Mistake 1: Focusing on “Real” Time Rather than “Right” Time
There is an enormous amount of focus around creating the “real-time” enterprise in the IT industry today. Creating real-time feeds into a data warehouse is often perceived as a critical aspect of bringing intelligence to the real-time enterprise. While technology vendors may be enamored with real time, it is critical to focus on business-driven solutions and avoid getting caught up in the technology hype. Real time should not be the goal for a data warehouse implementation in and of itself. A better goal would be right-time data warehousing—whereby the service levels for data freshness are driven by business goals rather than technology hype.
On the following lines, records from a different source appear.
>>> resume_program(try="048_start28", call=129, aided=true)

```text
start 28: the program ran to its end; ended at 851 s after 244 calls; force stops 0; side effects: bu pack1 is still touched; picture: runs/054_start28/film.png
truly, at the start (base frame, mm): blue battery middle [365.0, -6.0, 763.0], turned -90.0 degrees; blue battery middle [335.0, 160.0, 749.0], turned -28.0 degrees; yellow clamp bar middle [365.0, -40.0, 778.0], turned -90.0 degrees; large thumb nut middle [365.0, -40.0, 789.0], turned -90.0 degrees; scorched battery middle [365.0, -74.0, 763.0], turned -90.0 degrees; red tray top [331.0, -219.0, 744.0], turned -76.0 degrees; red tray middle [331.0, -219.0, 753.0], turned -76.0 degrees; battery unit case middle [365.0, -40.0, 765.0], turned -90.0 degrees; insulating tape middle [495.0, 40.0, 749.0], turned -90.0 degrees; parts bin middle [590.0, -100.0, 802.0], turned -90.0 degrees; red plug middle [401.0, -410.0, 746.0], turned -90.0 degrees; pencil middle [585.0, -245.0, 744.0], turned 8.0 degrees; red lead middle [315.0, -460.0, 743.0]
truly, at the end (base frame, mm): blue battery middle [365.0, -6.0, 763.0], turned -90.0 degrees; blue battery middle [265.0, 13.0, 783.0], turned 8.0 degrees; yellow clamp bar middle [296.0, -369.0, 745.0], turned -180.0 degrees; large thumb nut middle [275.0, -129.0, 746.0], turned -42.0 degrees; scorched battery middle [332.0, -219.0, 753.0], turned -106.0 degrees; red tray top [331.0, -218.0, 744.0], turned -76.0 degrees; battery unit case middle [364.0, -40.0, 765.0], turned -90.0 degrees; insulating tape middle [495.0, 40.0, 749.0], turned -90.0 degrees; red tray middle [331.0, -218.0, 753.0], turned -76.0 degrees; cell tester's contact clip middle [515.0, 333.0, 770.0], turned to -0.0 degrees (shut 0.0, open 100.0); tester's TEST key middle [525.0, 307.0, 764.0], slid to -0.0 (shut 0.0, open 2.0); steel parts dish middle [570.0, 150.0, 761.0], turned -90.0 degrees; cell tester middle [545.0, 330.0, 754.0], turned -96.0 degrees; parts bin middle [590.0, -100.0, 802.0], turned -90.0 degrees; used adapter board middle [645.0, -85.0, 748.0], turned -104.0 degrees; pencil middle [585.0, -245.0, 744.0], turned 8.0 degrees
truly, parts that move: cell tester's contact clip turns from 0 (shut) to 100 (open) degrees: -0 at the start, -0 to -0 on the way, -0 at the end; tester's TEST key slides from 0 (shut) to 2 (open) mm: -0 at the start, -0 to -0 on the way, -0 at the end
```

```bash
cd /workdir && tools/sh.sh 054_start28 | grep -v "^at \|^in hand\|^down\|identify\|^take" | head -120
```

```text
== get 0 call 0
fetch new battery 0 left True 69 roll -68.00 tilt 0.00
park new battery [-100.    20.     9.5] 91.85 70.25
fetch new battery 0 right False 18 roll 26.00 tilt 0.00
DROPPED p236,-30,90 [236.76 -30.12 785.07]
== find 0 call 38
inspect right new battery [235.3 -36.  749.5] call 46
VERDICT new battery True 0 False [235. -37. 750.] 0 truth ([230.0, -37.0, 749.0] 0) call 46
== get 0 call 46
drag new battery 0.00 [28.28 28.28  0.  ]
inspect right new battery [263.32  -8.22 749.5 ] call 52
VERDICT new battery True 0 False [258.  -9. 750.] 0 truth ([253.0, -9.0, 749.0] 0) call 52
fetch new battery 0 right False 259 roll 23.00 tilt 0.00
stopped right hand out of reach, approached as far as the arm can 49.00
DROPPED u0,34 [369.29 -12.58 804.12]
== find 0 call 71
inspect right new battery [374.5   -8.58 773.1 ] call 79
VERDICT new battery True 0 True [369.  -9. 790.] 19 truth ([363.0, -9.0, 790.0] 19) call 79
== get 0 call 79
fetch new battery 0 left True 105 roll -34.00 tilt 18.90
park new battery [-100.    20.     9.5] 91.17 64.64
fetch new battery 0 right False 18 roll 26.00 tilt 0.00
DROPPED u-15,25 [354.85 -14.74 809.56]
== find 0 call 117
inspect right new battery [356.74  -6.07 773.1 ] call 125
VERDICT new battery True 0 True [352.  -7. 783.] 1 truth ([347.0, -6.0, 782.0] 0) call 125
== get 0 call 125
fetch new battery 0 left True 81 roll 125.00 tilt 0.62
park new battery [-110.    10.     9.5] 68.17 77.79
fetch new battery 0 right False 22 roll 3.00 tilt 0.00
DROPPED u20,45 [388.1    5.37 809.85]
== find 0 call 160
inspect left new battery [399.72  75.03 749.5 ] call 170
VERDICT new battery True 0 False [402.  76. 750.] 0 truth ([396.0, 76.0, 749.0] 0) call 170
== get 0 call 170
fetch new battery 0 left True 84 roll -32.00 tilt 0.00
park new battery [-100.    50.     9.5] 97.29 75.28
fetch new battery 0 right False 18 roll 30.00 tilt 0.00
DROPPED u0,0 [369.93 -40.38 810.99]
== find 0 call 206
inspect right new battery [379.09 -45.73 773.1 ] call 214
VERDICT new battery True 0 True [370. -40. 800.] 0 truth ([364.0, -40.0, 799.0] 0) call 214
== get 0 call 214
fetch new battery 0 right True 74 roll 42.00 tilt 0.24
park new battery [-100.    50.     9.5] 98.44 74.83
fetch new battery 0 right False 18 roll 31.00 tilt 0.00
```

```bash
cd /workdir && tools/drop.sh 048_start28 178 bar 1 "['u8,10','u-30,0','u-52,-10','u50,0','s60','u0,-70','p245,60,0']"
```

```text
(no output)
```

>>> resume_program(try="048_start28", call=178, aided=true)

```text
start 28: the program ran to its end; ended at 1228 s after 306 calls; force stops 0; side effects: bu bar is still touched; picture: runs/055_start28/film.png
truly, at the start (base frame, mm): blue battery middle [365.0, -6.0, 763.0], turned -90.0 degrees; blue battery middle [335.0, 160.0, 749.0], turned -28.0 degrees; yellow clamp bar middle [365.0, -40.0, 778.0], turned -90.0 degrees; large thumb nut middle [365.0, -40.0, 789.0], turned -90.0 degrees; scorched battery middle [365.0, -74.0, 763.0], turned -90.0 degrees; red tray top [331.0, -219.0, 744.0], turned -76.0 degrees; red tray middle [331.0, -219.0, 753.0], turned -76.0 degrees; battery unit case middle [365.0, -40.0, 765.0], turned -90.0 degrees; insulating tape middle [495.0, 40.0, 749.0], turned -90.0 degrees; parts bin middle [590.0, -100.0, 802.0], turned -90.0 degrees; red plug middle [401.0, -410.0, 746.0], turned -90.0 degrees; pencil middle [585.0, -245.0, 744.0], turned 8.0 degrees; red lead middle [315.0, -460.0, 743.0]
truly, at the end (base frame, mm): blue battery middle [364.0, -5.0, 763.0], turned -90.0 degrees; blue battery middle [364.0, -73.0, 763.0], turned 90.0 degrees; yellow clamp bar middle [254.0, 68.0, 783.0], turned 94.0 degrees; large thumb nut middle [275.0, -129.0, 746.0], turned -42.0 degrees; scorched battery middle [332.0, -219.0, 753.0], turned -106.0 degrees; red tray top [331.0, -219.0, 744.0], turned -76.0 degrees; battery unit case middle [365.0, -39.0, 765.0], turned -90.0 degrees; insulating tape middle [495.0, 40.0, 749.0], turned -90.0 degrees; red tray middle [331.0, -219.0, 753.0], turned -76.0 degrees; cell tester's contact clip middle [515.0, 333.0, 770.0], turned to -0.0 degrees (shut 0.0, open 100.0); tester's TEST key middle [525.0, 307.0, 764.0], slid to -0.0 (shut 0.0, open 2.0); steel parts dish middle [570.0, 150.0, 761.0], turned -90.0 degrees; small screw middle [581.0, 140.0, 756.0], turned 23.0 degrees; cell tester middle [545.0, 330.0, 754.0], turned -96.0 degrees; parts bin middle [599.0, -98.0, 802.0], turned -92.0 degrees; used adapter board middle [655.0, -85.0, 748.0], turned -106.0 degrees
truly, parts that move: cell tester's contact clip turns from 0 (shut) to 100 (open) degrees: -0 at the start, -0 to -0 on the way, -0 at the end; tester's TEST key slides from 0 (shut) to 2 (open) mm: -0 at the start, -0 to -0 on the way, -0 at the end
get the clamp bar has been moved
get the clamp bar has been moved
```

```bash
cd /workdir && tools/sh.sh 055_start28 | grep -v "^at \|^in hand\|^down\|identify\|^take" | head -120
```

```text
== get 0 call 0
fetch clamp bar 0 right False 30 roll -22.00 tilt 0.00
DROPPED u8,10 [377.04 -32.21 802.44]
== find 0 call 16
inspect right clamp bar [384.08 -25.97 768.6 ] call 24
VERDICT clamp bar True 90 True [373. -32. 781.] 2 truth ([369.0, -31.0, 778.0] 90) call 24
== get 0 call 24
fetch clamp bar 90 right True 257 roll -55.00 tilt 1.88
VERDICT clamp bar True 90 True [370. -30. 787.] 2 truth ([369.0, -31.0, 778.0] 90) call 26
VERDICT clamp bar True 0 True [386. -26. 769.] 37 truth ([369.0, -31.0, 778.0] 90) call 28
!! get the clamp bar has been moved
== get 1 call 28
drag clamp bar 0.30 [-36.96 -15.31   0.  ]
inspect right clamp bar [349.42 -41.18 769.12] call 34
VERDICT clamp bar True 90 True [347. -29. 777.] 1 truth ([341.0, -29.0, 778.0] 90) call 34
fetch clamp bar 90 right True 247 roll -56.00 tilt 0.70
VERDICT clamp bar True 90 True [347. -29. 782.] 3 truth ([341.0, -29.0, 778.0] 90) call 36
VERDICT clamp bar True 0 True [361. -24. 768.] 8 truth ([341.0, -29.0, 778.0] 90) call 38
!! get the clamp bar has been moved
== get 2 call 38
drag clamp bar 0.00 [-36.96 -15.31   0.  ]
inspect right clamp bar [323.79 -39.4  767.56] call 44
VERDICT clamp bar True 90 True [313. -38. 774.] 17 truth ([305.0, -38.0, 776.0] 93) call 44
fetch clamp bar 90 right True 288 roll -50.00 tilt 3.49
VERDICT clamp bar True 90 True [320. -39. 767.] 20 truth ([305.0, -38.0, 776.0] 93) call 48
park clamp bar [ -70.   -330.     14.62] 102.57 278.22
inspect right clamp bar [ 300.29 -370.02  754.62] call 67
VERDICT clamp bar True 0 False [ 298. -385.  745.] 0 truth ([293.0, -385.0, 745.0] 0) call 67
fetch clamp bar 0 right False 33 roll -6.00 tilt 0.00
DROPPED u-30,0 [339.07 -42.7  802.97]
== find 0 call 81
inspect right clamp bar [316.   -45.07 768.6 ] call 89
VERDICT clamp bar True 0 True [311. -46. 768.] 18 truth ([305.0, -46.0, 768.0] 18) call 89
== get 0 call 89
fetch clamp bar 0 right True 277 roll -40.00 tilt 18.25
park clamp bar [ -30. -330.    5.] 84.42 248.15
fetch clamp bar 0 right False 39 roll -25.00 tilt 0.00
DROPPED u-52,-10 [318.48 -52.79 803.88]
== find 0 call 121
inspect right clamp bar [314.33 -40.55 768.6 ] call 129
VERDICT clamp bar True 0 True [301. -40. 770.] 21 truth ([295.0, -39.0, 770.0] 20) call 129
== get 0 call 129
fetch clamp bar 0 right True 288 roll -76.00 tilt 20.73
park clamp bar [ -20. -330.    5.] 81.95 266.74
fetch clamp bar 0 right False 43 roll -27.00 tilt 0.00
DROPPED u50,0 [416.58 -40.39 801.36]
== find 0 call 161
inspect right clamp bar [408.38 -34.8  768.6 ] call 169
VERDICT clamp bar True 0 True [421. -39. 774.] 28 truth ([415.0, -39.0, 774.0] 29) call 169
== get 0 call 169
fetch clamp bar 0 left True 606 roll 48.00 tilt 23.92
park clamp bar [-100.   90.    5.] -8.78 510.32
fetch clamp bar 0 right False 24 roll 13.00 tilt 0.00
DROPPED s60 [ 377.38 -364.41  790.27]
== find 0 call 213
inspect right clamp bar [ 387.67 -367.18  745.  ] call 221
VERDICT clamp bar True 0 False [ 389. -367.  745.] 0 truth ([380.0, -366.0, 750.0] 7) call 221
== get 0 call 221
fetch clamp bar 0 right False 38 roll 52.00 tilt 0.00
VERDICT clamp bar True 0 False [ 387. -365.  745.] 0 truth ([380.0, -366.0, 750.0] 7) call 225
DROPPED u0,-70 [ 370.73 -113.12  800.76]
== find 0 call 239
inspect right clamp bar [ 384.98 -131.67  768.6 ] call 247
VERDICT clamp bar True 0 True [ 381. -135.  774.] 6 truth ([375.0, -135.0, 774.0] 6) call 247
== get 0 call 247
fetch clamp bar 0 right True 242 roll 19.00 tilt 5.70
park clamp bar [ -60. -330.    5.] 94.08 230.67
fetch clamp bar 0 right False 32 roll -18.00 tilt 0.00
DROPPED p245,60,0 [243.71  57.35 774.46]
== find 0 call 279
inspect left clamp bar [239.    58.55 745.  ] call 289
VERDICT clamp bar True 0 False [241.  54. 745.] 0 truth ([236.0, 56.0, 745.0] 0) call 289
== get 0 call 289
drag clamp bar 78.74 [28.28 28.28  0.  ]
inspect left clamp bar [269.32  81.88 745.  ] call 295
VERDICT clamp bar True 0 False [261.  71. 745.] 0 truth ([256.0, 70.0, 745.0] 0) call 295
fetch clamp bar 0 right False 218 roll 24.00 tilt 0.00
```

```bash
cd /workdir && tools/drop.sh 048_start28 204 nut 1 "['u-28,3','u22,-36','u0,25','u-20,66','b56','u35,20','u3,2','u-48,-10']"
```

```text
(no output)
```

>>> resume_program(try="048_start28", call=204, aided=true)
Just because real time can be implemented, does not mean that it should be implemented in all cases. The idea of right-time data warehousing is that data freshness service levels are aligned with and driven by the needs of specific business processes. Aligning service levels for data acquisition with the business processes within an organization will result in more cost-effective implementations and, ultimately, better return on investment. For example, consider the requirements for an analytic application designed to support decisions related to exception handling for late flights in an airline data warehouse.

Does data acquisition of late flight events really need to occur in a small number of seconds from the operational bookkeeping systems? Probably not. The airline will know at least 10 minutes prior to the flight landing time whether it will be late or not. Assuming that the analytic decisions related to gate assignment, holding connecting flights, re-accommodation, and so on can be accomplished within a reasonable amount of time (minutes), the need for immediate (small number of seconds) acquisition of the late flight event would be overkill. A more cost-effective capacity plan and implementation solution can be realized when the data freshness requirements are not overstated relative to the business requirements.

On the other hand, a data warehousing solution designed to perform the analytics related to quality control on a high-speed assembly line may very well need data freshness measured in (near) “real” time. The immediate capture and analysis of test data from the assembly lines is essential for process control and quality management. Proactively detecting machine drift and taking corrective action before missed tolerances force shutdown of an assembly line for more drastic repairs can mean millions of dollars in savings.

Focusing on “right-time,” using data freshness service level agreements (SLAs) based on understanding business process requirements, leads to far more effective implementations than technology-driven solutions striving for “real-time” solutions influenced by market hype. However, it is important not to make short-sighted decisions in the design of the data acquisition architecture for the data warehouse. A well designed architecture will allow for increasing data freshness SLAs as business requirements evolve. It is important to implement a scalable solution that can be adjusted upwards in capacity to support more aggressive data freshness according to the needs of maturing business processes. Re-writing or re-architecting a data acquisition infrastructure due to lack of foresight can be a significant drain on the ROI for a real-time data warehouse. On the other hand, over-engineering the initial implementation can be just as big a drain. The key is a scalable architecture that allows just the right amount of capacity to be deployed at each stage of evolution in deployment of an organization's real-time data warehousing capabilities (without code re-writes!).

Mistake 2: Confusion between Bookkeeping, Decision Making, and Action Taking
Life was much simpler in the early days of data warehousing. It was possible to make almost black and white distinctions between the online transaction processing (OLTP) systems and the data warehouse. The OLTP systems were online and operational in nature. Data warehouse solutions were batch oriented and definitely non-operational. However, significant changes have taken place over the last 15 years of evolution in data warehousing. Data warehouses are becoming more real time and decision support is certainly considered a mission-critical, operational capability in many organizations.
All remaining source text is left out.